Nov. 29, 2022. GAO-23-105730

On Nov. 29, the Government Accountability Office (GAO) released a report highlighting how the Department of Veterans Affairs (VA) allocated and used supplemental funding it received for COVID-19–related relief. The VA received approximately $36.70 billion in supplemental funding outside of its annual appropriation from three COVID-19 relief laws between 2020 and 2021, specifically the Coronavirus Aid, Relief, and Economic Security Act (CARES), the Families First Coronavirus Response Act (FFCRA) and the American Rescue Plan Act (ARPA). The report revealed that as of Aug. 23, 2022, the VA had obligated approximately 99 percent of its funds from the CARES Act and FFCRA and 55.9 percent of funds from ARPA. The VA primarily used these funds to finance community care, information technology and educational system modernization efforts. The GAO conducted the study in response to the VA Transparency and Trust Act of 2021, which included a provision for the GAO to review supplemental VA funding for COVID-19.

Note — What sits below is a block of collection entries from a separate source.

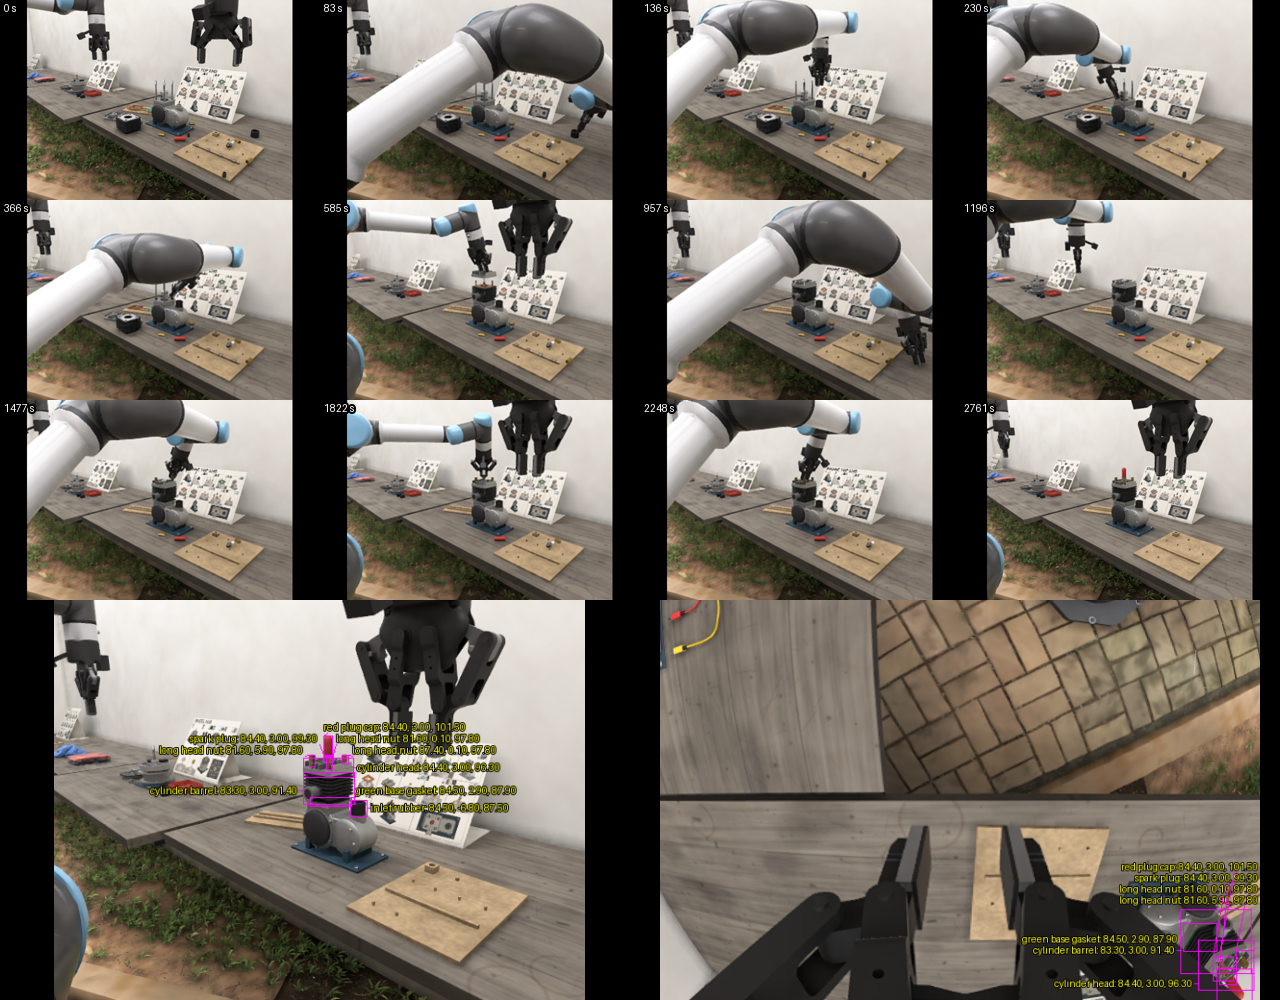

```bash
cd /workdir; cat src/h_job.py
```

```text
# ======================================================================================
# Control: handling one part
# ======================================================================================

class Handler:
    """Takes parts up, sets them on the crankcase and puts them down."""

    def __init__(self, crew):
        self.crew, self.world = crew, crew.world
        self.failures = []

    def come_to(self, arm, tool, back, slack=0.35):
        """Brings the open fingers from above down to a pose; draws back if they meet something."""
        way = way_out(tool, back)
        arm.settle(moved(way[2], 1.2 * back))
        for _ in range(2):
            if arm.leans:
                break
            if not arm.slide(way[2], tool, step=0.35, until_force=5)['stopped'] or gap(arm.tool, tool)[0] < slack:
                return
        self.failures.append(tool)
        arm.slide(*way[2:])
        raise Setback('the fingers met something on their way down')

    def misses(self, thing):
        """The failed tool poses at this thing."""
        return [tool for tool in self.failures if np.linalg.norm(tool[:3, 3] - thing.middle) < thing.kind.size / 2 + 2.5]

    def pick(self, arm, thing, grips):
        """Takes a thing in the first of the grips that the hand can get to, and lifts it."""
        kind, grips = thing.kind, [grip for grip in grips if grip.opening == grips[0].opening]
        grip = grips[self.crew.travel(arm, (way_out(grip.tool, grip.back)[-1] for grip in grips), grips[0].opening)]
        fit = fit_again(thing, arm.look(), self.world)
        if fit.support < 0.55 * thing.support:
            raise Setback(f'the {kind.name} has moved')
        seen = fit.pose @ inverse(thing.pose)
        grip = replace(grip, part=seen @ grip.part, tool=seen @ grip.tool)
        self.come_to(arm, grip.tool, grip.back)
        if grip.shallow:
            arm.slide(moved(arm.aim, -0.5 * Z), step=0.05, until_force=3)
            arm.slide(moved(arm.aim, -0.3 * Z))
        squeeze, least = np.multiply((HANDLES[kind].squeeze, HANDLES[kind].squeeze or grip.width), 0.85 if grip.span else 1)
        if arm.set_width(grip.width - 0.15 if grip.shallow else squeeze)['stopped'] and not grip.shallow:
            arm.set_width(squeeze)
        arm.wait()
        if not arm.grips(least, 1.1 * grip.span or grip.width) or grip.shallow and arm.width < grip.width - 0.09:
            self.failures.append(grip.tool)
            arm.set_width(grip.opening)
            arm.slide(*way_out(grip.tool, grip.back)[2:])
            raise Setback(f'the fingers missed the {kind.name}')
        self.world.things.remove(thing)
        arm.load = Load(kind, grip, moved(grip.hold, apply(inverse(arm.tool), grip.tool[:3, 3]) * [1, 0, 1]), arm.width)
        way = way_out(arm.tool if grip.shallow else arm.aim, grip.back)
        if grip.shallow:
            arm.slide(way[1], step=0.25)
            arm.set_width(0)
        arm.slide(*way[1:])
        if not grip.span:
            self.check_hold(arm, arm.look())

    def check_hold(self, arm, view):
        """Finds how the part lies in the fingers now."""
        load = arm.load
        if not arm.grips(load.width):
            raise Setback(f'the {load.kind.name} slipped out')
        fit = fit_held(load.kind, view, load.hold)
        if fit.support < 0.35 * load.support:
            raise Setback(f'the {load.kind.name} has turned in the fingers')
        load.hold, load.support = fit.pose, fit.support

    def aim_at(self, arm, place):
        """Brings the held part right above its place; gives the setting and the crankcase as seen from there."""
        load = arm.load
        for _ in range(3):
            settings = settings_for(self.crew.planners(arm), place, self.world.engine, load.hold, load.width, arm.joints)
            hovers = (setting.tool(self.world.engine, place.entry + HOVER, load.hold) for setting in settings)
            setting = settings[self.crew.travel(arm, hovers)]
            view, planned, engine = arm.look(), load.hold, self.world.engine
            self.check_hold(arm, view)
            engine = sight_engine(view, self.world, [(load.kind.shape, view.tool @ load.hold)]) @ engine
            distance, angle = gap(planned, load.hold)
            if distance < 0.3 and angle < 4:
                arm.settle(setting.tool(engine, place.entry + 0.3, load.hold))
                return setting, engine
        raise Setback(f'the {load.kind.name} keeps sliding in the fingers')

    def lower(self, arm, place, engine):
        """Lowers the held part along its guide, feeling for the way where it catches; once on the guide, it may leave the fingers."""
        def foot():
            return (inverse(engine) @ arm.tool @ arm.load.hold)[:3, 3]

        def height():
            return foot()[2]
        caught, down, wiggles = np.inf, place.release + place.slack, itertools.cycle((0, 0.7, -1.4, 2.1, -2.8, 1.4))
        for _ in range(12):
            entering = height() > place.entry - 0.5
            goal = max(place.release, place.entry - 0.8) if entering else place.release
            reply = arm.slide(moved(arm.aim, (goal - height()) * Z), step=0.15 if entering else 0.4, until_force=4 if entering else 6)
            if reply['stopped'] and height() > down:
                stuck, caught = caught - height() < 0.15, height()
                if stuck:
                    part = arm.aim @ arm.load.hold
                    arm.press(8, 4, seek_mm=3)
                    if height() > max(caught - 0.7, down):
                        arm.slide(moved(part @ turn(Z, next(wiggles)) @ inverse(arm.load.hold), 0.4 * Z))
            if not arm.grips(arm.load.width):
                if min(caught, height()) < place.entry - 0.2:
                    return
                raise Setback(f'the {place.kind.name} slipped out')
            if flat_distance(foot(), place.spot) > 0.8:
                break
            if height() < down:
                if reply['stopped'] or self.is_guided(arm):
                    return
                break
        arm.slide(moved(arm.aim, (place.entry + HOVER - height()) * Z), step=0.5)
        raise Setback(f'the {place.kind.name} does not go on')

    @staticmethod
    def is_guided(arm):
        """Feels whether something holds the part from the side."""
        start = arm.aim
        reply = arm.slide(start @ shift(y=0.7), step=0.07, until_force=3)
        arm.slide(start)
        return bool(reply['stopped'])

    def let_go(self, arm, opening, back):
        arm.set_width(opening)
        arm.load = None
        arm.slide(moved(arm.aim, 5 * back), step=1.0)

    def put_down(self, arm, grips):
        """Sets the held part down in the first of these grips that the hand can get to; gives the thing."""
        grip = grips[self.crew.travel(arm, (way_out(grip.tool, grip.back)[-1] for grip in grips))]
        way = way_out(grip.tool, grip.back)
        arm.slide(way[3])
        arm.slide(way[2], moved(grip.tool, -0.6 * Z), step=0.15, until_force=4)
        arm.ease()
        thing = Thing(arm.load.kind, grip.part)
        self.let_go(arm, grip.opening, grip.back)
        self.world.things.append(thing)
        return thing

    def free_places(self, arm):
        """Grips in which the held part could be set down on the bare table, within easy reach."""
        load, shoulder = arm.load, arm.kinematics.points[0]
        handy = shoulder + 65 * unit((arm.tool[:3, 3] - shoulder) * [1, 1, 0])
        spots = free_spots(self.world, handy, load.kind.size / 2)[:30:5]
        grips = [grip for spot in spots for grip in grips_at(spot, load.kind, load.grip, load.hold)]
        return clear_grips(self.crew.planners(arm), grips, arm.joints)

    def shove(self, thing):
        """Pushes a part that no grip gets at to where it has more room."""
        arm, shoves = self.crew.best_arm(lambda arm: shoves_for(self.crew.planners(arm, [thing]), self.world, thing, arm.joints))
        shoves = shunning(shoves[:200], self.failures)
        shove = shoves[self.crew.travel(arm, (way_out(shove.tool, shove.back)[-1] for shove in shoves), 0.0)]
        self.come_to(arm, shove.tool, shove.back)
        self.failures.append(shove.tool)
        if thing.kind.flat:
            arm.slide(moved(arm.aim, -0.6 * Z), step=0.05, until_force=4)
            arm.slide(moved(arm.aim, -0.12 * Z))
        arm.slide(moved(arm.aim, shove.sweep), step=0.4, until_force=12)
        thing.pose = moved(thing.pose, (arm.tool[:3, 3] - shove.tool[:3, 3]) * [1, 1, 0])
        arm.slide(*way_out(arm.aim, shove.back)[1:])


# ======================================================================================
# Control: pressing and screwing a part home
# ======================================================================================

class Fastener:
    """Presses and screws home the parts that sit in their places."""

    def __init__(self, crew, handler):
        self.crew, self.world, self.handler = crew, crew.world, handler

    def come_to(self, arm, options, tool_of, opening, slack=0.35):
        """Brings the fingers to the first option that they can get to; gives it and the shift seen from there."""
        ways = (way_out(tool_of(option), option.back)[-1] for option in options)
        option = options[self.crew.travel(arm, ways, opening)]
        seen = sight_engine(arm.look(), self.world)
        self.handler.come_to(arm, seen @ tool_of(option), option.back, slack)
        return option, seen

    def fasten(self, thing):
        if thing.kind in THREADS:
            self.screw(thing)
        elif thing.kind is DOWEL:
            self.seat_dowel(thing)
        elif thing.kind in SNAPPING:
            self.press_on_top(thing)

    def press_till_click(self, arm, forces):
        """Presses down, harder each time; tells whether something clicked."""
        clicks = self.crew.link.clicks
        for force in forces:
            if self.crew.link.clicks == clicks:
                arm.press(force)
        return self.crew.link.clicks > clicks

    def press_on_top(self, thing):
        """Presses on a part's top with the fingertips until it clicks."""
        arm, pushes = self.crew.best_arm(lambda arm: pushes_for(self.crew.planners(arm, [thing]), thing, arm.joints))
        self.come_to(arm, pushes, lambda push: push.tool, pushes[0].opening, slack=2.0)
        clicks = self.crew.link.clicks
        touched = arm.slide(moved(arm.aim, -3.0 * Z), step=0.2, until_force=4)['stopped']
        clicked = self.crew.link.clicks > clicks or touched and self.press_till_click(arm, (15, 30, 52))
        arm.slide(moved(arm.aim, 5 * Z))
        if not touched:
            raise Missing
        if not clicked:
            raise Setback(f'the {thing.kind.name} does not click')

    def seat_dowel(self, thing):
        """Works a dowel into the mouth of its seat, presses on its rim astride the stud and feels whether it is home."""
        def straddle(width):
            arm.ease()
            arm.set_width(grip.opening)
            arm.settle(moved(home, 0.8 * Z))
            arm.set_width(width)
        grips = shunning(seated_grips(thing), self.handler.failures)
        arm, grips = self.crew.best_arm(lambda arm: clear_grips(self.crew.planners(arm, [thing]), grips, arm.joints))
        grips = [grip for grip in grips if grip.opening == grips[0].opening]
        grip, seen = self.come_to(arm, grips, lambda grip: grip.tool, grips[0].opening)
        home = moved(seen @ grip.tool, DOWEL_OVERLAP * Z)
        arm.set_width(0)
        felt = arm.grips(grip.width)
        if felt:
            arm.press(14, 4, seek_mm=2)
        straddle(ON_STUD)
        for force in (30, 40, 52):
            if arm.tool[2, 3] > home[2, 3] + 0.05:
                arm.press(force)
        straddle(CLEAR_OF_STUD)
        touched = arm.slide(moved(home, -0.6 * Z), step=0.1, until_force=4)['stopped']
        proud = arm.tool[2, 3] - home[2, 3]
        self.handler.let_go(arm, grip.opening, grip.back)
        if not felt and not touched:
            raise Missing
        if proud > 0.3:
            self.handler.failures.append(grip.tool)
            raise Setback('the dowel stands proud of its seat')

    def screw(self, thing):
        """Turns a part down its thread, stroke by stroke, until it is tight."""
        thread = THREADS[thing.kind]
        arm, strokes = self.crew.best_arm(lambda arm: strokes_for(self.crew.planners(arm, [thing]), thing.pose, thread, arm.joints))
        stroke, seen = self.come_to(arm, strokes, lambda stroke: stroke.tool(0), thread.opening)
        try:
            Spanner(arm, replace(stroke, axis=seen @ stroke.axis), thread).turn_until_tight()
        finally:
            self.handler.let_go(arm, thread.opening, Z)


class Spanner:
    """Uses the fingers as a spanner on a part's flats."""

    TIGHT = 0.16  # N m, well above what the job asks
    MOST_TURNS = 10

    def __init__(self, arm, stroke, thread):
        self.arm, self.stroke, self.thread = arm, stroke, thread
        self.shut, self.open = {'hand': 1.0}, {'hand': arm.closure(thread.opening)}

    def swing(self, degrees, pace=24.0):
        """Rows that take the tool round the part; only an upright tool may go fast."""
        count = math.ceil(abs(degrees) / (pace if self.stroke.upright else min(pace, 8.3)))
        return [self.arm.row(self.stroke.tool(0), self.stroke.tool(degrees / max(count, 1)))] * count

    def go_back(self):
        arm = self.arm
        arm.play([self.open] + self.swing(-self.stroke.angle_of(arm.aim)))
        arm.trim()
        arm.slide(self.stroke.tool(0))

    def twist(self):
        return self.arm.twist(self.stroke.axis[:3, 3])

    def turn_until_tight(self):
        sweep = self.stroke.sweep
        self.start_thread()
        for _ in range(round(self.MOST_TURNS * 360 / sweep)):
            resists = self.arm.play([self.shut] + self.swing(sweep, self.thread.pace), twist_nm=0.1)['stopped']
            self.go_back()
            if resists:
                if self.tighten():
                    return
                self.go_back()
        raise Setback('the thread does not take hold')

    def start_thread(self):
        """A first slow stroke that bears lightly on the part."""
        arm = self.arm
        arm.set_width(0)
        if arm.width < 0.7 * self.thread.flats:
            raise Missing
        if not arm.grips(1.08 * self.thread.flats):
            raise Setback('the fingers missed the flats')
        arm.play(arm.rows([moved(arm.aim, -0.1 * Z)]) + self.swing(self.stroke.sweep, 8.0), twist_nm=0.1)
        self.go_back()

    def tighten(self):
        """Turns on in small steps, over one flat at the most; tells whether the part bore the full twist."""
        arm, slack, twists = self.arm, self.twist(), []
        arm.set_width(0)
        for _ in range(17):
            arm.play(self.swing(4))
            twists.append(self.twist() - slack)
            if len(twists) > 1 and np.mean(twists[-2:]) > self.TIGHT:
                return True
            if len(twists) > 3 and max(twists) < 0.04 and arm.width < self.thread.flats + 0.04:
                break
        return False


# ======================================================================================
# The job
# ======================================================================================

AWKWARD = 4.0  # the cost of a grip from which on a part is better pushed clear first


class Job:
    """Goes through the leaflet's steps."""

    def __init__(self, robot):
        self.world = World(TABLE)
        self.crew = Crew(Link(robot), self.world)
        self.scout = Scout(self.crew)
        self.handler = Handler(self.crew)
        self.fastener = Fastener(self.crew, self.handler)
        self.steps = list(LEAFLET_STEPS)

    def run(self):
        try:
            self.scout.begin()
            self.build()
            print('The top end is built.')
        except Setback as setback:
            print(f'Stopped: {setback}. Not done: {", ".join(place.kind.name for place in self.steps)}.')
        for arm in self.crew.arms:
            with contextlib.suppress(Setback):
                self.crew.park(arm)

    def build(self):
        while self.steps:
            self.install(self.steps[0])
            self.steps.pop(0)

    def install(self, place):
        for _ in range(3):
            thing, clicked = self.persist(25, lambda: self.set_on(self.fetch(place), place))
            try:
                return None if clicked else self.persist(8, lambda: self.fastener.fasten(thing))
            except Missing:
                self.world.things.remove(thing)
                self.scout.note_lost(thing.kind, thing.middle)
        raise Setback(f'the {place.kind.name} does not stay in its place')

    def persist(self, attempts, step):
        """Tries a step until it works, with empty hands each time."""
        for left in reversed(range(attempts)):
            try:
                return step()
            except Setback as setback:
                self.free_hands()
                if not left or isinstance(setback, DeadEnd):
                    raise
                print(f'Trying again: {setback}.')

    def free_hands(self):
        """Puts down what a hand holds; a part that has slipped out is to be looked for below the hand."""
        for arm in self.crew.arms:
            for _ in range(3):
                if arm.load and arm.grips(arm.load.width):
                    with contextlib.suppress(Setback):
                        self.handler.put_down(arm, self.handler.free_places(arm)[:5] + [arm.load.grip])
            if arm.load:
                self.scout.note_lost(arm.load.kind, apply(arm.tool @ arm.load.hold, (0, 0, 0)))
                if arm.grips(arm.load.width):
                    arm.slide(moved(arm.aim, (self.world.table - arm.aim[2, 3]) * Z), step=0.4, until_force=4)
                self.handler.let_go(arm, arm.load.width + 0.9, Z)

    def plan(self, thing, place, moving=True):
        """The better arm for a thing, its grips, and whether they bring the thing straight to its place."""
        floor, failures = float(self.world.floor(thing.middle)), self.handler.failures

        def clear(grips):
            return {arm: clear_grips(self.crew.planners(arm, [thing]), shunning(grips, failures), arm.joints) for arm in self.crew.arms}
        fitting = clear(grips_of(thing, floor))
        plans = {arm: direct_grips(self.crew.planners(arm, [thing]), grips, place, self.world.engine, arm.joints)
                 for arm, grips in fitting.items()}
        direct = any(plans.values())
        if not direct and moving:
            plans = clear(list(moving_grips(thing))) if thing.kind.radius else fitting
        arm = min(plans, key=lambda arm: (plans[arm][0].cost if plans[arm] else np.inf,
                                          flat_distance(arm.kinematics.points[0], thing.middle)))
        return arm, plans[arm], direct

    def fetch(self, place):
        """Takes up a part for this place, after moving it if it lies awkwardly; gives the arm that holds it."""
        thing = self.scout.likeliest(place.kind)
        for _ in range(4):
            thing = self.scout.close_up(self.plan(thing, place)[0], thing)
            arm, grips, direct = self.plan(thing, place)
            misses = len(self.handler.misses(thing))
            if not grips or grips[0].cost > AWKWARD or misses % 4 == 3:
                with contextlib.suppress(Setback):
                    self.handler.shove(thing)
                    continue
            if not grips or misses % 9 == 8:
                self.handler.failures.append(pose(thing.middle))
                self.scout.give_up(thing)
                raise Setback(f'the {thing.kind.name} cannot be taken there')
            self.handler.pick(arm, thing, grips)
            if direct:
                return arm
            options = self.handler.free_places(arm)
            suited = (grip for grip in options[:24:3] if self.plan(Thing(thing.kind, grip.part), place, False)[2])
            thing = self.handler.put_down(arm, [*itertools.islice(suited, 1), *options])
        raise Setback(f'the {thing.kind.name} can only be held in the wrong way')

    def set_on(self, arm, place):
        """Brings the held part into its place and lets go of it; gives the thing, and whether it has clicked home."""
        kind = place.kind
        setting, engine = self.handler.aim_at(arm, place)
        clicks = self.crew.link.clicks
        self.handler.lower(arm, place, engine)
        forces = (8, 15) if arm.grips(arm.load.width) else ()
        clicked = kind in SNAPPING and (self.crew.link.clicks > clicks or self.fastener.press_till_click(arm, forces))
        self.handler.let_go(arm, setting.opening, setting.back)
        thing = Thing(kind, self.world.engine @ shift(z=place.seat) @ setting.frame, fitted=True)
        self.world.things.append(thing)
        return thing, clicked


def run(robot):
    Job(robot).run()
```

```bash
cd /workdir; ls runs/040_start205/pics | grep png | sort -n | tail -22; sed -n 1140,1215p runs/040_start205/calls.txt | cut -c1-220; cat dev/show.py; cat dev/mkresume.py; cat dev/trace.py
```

For more information, click here.

CBO to Release Latest Budget Options Report Dec. 7

On Dec. 7, the Congressional Budget Office (CBO) will release the latest edition of its recurring budget options report titled Options for Reducing the Deficit: 2023 to 2032. The report will outline 76 policy options that would either decrease federal spending or increase federal revenues over the next decade. Policy options covered by the report include defense, health, Social Security and tax code provisions. The report makes no recommendations. It will be released in two separate volumes. Volume I will outline options that could reduce the federal deficit by more than $300 billion while Volume II will focus on options that could reduce it by smaller amounts.